Mata pria itu berhenti pada laptop Zani. Penasaran dengan proposal skripsi Zani, Ezel pun melangkah ke meja belajar Zani, kemudian menyalakan laptop Zani untuk melihat proposal Zani. Hal pertama yang dia lihat adalah wallpaper laptop Zani, gambar Zani dan kedua sahabatnya, kemudian tak ingin berlama-lama, Ezel pun membuka file proposal skripsi Zani.

Ezel mulai membacanya dengan teliti, memperbaiki sesuatu yang menurutnya salah. Sepertinya Zani sudah merevisi semuanya, maka dari itu tak begitu banyak yang Ezel perbaiki. Pria itu benar-benar merasa bersalah, karena dia, Zani jadi jatuh sakit seperti ini.

"Pak Ezel ngapain?"

Ezel yang tadinya sibuk mengetik di laptop Zani, seketika terlonjak kaget mendengar suara Zani. Dia seperti maling yang kedapatan mencuri.

"Kamu udah bangun?"

"Itu barusan pertanyaan bodoh, Pak," ucap Zani. "Bapak ngapain di laptop saya?"

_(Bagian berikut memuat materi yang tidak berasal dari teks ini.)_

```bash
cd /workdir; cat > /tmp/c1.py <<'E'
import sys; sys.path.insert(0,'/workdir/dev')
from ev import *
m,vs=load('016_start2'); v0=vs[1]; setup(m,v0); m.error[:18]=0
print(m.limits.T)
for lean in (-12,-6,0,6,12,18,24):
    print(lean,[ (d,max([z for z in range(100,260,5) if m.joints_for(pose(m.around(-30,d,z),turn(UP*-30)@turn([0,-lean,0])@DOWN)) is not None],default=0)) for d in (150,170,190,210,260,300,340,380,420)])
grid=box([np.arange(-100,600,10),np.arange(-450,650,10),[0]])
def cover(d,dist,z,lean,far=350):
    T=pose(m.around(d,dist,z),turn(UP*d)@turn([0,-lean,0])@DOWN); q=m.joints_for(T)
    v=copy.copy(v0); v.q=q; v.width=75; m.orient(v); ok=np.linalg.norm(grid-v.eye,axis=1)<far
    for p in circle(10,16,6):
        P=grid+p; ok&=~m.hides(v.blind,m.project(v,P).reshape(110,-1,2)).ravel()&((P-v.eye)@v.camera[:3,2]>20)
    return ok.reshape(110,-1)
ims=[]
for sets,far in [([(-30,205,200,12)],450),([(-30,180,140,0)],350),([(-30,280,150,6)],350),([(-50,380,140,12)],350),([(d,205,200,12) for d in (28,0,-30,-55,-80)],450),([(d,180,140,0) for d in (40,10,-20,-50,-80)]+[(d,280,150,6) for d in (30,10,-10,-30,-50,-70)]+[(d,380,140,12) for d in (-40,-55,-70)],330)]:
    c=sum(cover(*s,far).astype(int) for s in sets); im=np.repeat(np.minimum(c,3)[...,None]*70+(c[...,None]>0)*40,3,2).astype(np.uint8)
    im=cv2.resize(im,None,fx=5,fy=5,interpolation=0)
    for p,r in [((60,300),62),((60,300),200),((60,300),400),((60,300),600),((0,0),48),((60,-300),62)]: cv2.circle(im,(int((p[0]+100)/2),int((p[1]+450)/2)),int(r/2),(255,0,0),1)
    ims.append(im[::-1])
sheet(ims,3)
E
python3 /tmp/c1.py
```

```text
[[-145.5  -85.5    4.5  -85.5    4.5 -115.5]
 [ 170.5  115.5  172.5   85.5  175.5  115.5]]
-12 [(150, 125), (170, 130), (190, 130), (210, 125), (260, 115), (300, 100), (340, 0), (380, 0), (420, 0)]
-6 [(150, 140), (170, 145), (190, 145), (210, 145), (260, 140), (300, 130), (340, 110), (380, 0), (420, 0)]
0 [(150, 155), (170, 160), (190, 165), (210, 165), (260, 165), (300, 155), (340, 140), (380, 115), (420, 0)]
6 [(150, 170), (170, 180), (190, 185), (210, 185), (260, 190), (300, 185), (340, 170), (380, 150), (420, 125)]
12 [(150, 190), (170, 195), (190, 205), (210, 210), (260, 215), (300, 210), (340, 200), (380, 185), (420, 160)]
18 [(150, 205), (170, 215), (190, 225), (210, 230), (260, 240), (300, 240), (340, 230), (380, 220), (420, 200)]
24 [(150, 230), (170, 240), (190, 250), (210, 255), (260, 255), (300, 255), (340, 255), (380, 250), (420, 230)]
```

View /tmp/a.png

Ezel pun tak menjawab, tapi dia malah mengangkat kursi juga laptop Zani untuk duduk tepat di samping ranjang Zani.

"Saya bantu kamu revisi."

Zani mengernyit heran, alisnya terangkat sebelah melihat Ezel yang tiba-tiba baik padanya. Fix, Ezel memang aneh.

"Udah selesai, kok, Pak."

"Masih ada yang perlu diperbaiki. Tapi ini tinggal dikit."

"Baik banget, sih, Pak."

Ezel tersenyum miring, lalu berkata, "Makanya balik lagi sama saya, setiap hari bakal saya bantu revisi."

Zani mencibir. Ternyata dosennya ini ada maunya, maka dari itu begitu baik dengan Zani. Zani menyesal mengurangkan rasa bencinya pada Ezel.

"Gak usah, Pak, saya udah punya pacar."

"Pacar kamu gak baik. Lebih baik saya."

"Nanti, deh, Pak. Kita balikan pas di dunia ini hanya ada satu cowok di dunia."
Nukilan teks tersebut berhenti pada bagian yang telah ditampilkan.